A tu padre podría representarlo Clark Gable, sólo que a) a lo mejor no era capaz de reproducir el acento del norte de Irlanda que tenía tu padre, y b) sería caer muy bajo después de Lo que el viento se llevó, que, como recuerdas, estuvo prohibida en Irlanda, según se dice, porque Rhett Butler llevaba en brazos a Scarlett, su propia esposa, escaleras arriba y hasta la cama, lo que inquietó a los censores cinematográficos de Dublín y les hizo prohibir la película entera. No; haría falta otra persona para representar el papel de tu padre, porque los censores irlandeses estarían vigilando con atención, y tú te llevarías una gran desilusión si a la gente de Limerick, tu ciudad,
y a la del resto de Irlanda les privaran de la oportunidad de ver la historia de tu infancia desgraciada y tu subsiguiente triunfo como profesor y estrella del cine.

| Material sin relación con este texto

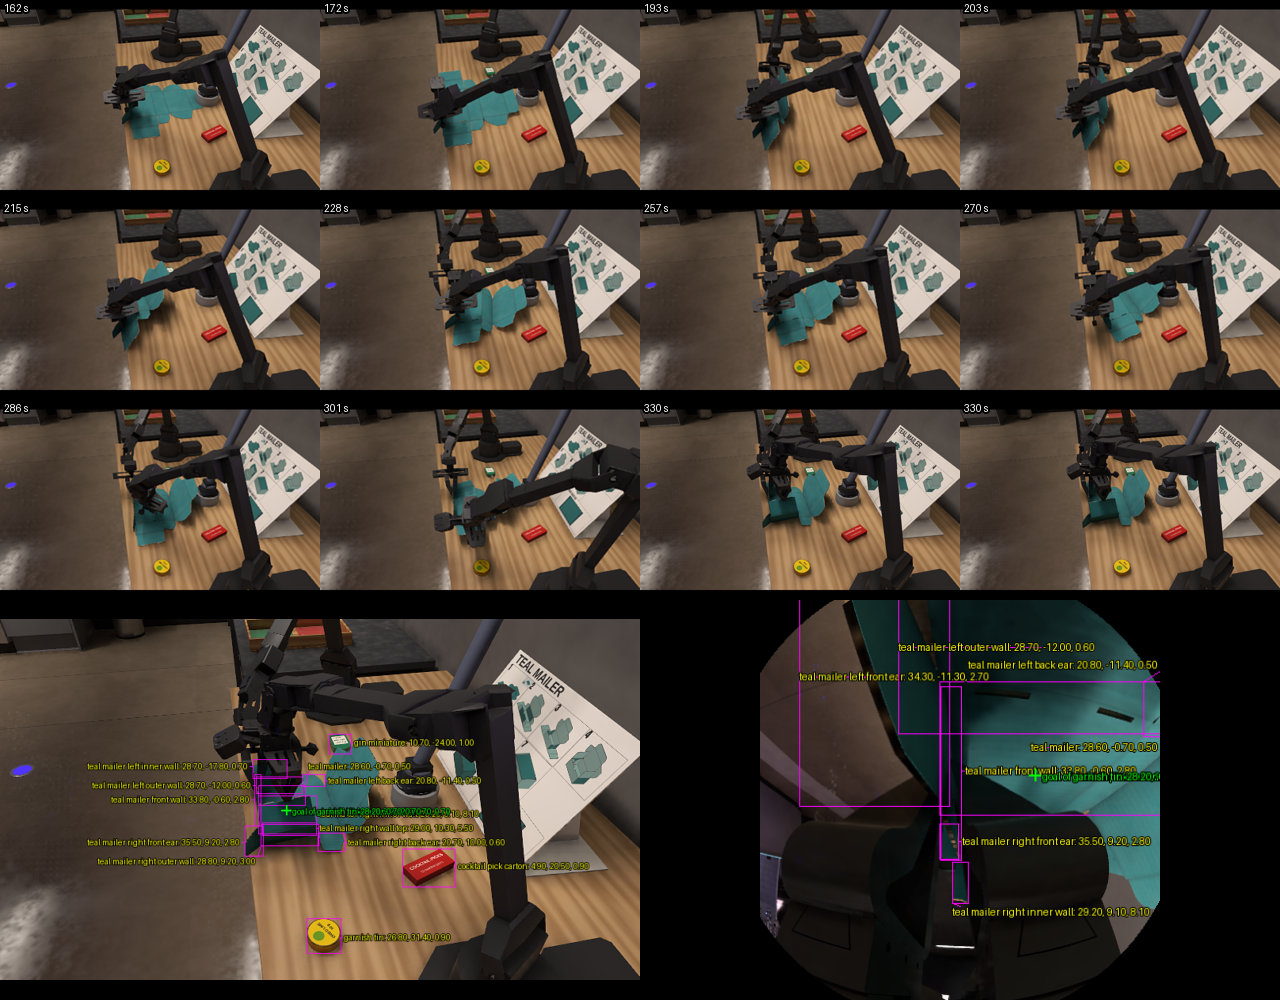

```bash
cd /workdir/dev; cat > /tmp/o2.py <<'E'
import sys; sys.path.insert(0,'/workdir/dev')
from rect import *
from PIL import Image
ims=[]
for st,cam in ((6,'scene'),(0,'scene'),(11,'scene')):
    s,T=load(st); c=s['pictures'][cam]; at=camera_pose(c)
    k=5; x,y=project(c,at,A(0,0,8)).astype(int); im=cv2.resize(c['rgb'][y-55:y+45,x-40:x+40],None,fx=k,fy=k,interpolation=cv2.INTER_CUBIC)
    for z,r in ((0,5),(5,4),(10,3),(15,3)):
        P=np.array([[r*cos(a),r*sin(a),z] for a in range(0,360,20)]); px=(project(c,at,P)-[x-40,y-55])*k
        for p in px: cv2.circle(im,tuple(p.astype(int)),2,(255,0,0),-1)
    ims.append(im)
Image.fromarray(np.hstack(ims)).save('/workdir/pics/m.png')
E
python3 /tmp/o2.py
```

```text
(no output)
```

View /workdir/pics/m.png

Pero la historia no terminaría allí. La verdadera historia sería la de cómo, al final, te resististe a los cantos de sirena de Hollywood; la de cómo, después de noches de ser obsequiado con cenas, vinos, fiestas e invitaciones al lecho de las estrellas femeninas, consagradas y en ciernes, descubriste la vacuidad de sus vidas, cómo te abrían sus corazones recostadas sobre diversas almohadas de satén, cómo las escuchabas con punzadas de remordimientos cuando manifestaban su admiración por ti, porque tú, por tu entrega a tus estudiantes, te habías convertido en un ídolo y en un símbolo en Hollywood, cómo ellas, las estrellas femeninas encantadoras, consagradas y en ciernes,lamentaban haber ido por el mal camino, abrazando la vacuidad de sus vidas en Hollywood, sabiendo que, si renunciaban a todo aquello, podrían disfrutar a diario de la integridad de enseñar a los futuros artesanos, tenderos y mecanógrafas de América. Qué sensación debe dar, te dirían, despertarse por la mañana, saltar alegremente de la cama, sabiendo que tienes por delante todo un día en el que harás una labor santa con la juventud de América, satisfecho con tu escasa remuneración, pues tu verdadera recompensa es el brillo de agradecimiento en los ojos atentos de tus estudiantes cuando te entregan los regalos que te envían sus padres, agradecidos y llenos de admiración: galletas, pan y pasta caseros, y de vez en cuando una botella de vino de las parras que tienen en el patio trasero las familias italianas, las madres y los padres de tus ciento setenta alumnos del Instituto de Formación Profesional y Técnico McKee, en el distrito de Staten Island, de la ciudad de Nueva York.